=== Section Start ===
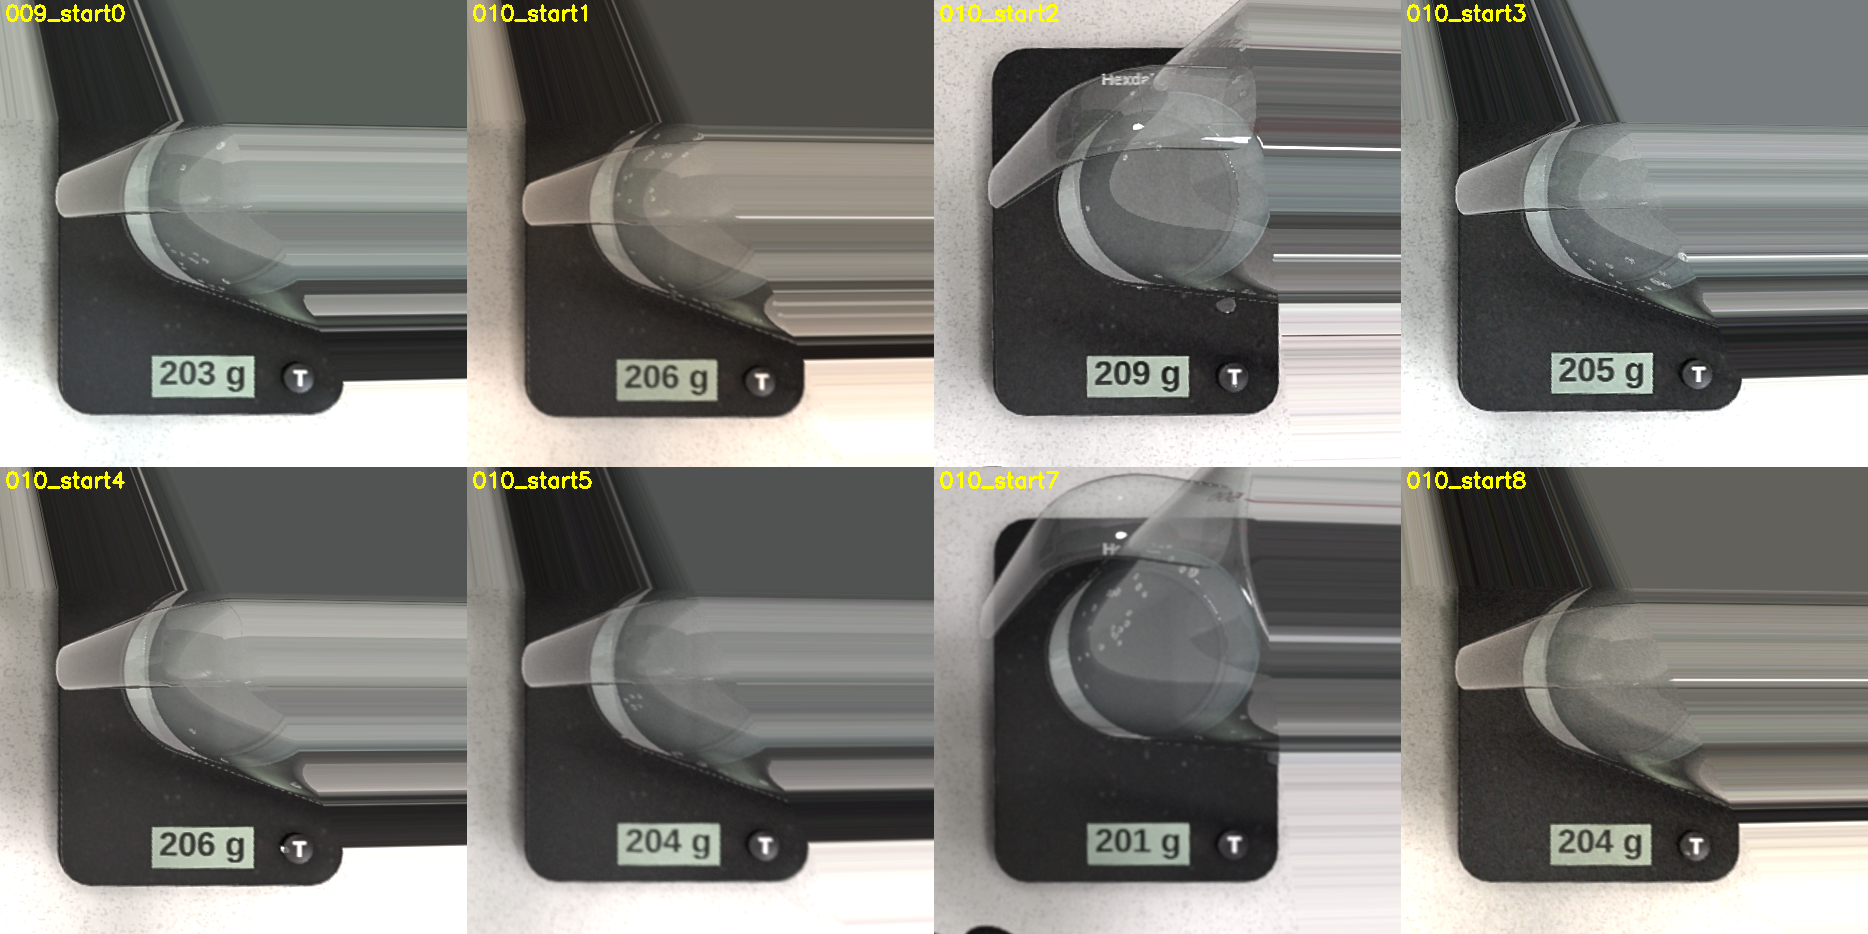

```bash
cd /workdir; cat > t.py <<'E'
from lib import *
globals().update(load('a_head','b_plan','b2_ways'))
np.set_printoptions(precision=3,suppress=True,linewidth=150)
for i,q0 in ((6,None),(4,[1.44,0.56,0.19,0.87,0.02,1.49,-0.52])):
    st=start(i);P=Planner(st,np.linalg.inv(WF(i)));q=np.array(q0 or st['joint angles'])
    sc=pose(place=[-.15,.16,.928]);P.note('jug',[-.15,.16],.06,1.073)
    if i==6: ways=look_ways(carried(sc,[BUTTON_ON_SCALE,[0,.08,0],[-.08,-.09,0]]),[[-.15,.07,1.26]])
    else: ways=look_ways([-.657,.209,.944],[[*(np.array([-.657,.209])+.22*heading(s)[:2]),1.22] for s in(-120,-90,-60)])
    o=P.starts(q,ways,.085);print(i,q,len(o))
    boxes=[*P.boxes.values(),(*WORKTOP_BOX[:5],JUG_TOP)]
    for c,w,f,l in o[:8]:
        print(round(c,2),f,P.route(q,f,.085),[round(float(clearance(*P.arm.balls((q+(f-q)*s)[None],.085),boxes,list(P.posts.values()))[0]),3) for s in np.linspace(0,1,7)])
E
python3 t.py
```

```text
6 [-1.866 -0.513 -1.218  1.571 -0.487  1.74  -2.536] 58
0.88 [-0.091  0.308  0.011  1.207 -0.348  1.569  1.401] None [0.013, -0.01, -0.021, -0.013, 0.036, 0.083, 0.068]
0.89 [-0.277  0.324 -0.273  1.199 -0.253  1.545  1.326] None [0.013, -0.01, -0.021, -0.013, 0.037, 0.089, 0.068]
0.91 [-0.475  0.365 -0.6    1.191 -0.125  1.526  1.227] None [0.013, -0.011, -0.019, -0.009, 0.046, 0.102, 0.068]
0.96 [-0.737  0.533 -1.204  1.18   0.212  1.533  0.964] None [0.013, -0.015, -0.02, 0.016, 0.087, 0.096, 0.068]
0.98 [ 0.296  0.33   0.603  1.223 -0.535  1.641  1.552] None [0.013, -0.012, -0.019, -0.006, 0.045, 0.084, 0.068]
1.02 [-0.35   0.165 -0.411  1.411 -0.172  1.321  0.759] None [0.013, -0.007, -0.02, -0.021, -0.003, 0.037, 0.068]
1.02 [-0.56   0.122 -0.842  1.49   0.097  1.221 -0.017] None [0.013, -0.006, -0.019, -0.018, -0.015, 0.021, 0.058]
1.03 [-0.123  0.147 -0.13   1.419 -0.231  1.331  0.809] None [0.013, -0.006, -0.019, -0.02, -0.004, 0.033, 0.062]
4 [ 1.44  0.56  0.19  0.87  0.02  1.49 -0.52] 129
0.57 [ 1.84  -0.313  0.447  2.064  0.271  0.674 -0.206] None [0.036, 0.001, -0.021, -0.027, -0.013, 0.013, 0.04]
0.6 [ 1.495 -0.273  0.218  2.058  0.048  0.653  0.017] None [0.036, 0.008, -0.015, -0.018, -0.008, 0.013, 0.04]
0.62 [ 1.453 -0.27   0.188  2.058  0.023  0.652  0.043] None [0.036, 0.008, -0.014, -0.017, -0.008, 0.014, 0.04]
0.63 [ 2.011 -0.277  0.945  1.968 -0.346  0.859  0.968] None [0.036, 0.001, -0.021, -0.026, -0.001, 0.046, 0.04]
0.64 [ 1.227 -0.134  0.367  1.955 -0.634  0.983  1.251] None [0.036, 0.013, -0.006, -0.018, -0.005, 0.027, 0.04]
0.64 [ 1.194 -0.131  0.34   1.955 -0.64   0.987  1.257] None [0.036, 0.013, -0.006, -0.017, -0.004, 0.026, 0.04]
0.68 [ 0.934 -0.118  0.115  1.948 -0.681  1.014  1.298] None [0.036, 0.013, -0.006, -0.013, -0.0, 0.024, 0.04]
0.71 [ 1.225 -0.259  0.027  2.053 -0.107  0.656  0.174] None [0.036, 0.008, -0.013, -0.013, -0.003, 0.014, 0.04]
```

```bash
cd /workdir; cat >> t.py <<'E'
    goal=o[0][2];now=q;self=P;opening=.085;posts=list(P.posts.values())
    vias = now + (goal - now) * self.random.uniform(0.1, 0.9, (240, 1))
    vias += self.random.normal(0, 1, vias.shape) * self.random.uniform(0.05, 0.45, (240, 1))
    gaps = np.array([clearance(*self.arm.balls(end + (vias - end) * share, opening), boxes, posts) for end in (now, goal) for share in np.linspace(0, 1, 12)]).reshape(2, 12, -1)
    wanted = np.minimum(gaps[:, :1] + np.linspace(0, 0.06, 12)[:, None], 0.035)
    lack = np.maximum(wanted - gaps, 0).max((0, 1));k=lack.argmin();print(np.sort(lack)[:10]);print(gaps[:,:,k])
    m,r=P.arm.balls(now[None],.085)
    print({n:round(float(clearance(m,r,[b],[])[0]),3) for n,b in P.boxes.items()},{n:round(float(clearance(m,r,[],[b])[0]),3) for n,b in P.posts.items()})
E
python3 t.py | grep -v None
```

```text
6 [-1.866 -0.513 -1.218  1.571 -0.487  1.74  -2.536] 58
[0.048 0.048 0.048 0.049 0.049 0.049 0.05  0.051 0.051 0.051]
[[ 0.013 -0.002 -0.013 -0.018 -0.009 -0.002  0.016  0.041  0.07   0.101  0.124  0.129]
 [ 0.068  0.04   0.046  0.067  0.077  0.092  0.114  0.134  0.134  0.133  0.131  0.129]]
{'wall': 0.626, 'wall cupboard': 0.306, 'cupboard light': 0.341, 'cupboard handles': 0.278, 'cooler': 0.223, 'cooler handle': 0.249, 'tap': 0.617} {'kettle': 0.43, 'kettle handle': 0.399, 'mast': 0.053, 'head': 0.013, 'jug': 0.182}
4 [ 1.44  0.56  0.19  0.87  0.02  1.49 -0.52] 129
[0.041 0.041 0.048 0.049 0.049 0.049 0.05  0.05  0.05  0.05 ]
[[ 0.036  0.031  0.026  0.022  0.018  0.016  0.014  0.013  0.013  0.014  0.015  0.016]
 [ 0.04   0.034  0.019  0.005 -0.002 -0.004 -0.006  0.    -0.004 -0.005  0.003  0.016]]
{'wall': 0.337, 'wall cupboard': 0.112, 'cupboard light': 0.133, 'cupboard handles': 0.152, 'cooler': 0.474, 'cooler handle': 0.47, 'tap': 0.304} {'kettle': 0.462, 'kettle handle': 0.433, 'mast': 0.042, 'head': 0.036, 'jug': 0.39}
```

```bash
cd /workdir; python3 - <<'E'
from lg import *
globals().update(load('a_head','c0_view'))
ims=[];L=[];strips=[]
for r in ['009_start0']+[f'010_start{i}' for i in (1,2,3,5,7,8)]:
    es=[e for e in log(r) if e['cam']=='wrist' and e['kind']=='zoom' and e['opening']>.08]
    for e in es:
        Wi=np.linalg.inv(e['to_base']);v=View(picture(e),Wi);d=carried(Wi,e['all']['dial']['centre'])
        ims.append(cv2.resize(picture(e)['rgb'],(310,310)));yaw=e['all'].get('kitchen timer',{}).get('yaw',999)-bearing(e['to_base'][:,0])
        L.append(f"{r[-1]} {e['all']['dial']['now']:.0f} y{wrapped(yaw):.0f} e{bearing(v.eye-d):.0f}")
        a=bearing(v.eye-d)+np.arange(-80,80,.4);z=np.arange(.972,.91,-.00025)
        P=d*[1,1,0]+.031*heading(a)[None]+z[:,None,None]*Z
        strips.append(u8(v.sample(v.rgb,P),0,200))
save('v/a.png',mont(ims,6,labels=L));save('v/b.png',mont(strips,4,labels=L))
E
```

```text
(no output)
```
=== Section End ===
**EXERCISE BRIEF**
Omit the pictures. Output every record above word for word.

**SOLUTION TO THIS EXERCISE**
```bash
cd /workdir; cat > t.py <<'E'
from lib import *
globals().update(load('a_head','b_plan','b2_ways'))
np.set_printoptions(precision=3,suppress=True,linewidth=150)
for i,q0 in ((6,None),(4,[1.44,0.56,0.19,0.87,0.02,1.49,-0.52])):
    st=start(i);P=Planner(st,np.linalg.inv(WF(i)));q=np.array(q0 or st['joint angles'])
    sc=pose(place=[-.15,.16,.928]);P.note('jug',[-.15,.16],.06,1.073)
    if i==6: ways=look_ways(carried(sc,[BUTTON_ON_SCALE,[0,.08,0],[-.08,-.09,0]]),[[-.15,.07,1.26]])
    else: ways=look_ways([-.657,.209,.944],[[*(np.array([-.657,.209])+.22*heading(s)[:2]),1.22] for s in(-120,-90,-60)])
    o=P.starts(q,ways,.085);print(i,q,len(o))
    boxes=[*P.boxes.values(),(*WORKTOP_BOX[:5],JUG_TOP)]
    for c,w,f,l in o[:8]:
        print(round(c,2),f,P.route(q,f,.085),[round(float(clearance(*P.arm.balls((q+(f-q)*s)[None],.085),boxes,list(P.posts.values()))[0]),3) for s in np.linspace(0,1,7)])
E
python3 t.py
```

```text
6 [-1.866 -0.513 -1.218  1.571 -0.487  1.74  -2.536] 58
0.88 [-0.091  0.308  0.011  1.207 -0.348  1.569  1.401] None [0.013, -0.01, -0.021, -0.013, 0.036, 0.083, 0.068]
0.89 [-0.277  0.324 -0.273  1.199 -0.253  1.545  1.326] None [0.013, -0.01, -0.021, -0.013, 0.037, 0.089, 0.068]
0.91 [-0.475  0.365 -0.6    1.191 -0.125  1.526  1.227] None [0.013, -0.011, -0.019, -0.009, 0.046, 0.102, 0.068]
0.96 [-0.737  0.533 -1.204  1.18   0.212  1.533  0.964] None [0.013, -0.015, -0.02, 0.016, 0.087, 0.096, 0.068]
0.98 [ 0.296  0.33   0.603  1.223 -0.535  1.641  1.552] None [0.013, -0.012, -0.019, -0.006, 0.045, 0.084, 0.068]
1.02 [-0.35   0.165 -0.411  1.411 -0.172  1.321  0.759] None [0.013, -0.007, -0.02, -0.021, -0.003, 0.037, 0.068]
1.02 [-0.56   0.122 -0.842  1.49   0.097  1.221 -0.017] None [0.013, -0.006, -0.019, -0.018, -0.015, 0.021, 0.058]
1.03 [-0.123  0.147 -0.13   1.419 -0.231  1.331  0.809] None [0.013, -0.006, -0.019, -0.02, -0.004, 0.033, 0.062]
4 [ 1.44  0.56  0.19  0.87  0.02  1.49 -0.52] 129
0.57 [ 1.84  -0.313  0.447  2.064  0.271  0.674 -0.206] None [0.036, 0.001, -0.021, -0.027, -0.013, 0.013, 0.04]
0.6 [ 1.495 -0.273  0.218  2.058  0.048  0.653  0.017] None [0.036, 0.008, -0.015, -0.018, -0.008, 0.013, 0.04]
0.62 [ 1.453 -0.27   0.188  2.058  0.023  0.652  0.043] None [0.036, 0.008, -0.014, -0.017, -0.008, 0.014, 0.04]
0.63 [ 2.011 -0.277  0.945  1.968 -0.346  0.859  0.968] None [0.036, 0.001, -0.021, -0.026, -0.001, 0.046, 0.04]
0.64 [ 1.227 -0.134  0.367  1.955 -0.634  0.983  1.251] None [0.036, 0.013, -0.006, -0.018, -0.005, 0.027, 0.04]
0.64 [ 1.194 -0.131  0.34   1.955 -0.64   0.987  1.257] None [0.036, 0.013, -0.006, -0.017, -0.004, 0.026, 0.04]
0.68 [ 0.934 -0.118  0.115  1.948 -0.681  1.014  1.298] None [0.036, 0.013, -0.006, -0.013, -0.0, 0.024, 0.04]
0.71 [ 1.225 -0.259  0.027  2.053 -0.107  0.656  0.174] None [0.036, 0.008, -0.013, -0.013, -0.003, 0.014, 0.04]
```

```bash
cd /workdir; cat >> t.py <<'E'
    goal=o[0][2];now=q;self=P;opening=.085;posts=list(P.posts.values())
    vias = now + (goal - now) * self.random.uniform(0.1, 0.9, (240, 1))
    vias += self.random.normal(0, 1, vias.shape) * self.random.uniform(0.05, 0.45, (240, 1))
    gaps = np.array([clearance(*self.arm.balls(end + (vias - end) * share, opening), boxes, posts) for end in (now, goal) for share in np.linspace(0, 1, 12)]).reshape(2, 12, -1)
    wanted = np.minimum(gaps[:, :1] + np.linspace(0, 0.06, 12)[:, None], 0.035)
    lack = np.maximum(wanted - gaps, 0).max((0, 1));k=lack.argmin();print(np.sort(lack)[:10]);print(gaps[:,:,k])
    m,r=P.arm.balls(now[None],.085)
    print({n:round(float(clearance(m,r,[b],[])[0]),3) for n,b in P.boxes.items()},{n:round(float(clearance(m,r,[],[b])[0]),3) for n,b in P.posts.items()})
E
python3 t.py | grep -v None
```

```text
6 [-1.866 -0.513 -1.218  1.571 -0.487  1.74  -2.536] 58
[0.048 0.048 0.048 0.049 0.049 0.049 0.05  0.051 0.051 0.051]
[[ 0.013 -0.002 -0.013 -0.018 -0.009 -0.002  0.016  0.041  0.07   0.101  0.124  0.129]
 [ 0.068  0.04   0.046  0.067  0.077  0.092  0.114  0.134  0.134  0.133  0.131  0.129]]
{'wall': 0.626, 'wall cupboard': 0.306, 'cupboard light': 0.341, 'cupboard handles': 0.278, 'cooler': 0.223, 'cooler handle': 0.249, 'tap': 0.617} {'kettle': 0.43, 'kettle handle': 0.399, 'mast': 0.053, 'head': 0.013, 'jug': 0.182}
4 [ 1.44  0.56  0.19  0.87  0.02  1.49 -0.52] 129
[0.041 0.041 0.048 0.049 0.049 0.049 0.05  0.05  0.05  0.05 ]
[[ 0.036  0.031  0.026  0.022  0.018  0.016  0.014  0.013  0.013  0.014  0.015  0.016]
 [ 0.04   0.034  0.019  0.005 -0.002 -0.004 -0.006  0.    -0.004 -0.005  0.003  0.016]]
{'wall': 0.337, 'wall cupboard': 0.112, 'cupboard light': 0.133, 'cupboard handles': 0.152, 'cooler': 0.474, 'cooler handle': 0.47, 'tap': 0.304} {'kettle': 0.462, 'kettle handle': 0.433, 'mast': 0.042, 'head': 0.036, 'jug': 0.39}
```

```bash
cd /workdir; python3 - <<'E'
from lg import *
globals().update(load('a_head','c0_view'))
ims=[];L=[];strips=[]
for r in ['009_start0']+[f'010_start{i}' for i in (1,2,3,5,7,8)]:
    es=[e for e in log(r) if e['cam']=='wrist' and e['kind']=='zoom' and e['opening']>.08]
    for e in es:
        Wi=np.linalg.inv(e['to_base']);v=View(picture(e),Wi);d=carried(Wi,e['all']['dial']['centre'])
        ims.append(cv2.resize(picture(e)['rgb'],(310,310)));yaw=e['all'].get('kitchen timer',{}).get('yaw',999)-bearing(e['to_base'][:,0])
        L.append(f"{r[-1]} {e['all']['dial']['now']:.0f} y{wrapped(yaw):.0f} e{bearing(v.eye-d):.0f}")
        a=bearing(v.eye-d)+np.arange(-80,80,.4);z=np.arange(.972,.91,-.00025)
        P=d*[1,1,0]+.031*heading(a)[None]+z[:,None,None]*Z
        strips.append(u8(v.sample(v.rgb,P),0,200))
save('v/a.png',mont(ims,6,labels=L));save('v/b.png',mont(strips,4,labels=L))
E
```

```text
(no output)
```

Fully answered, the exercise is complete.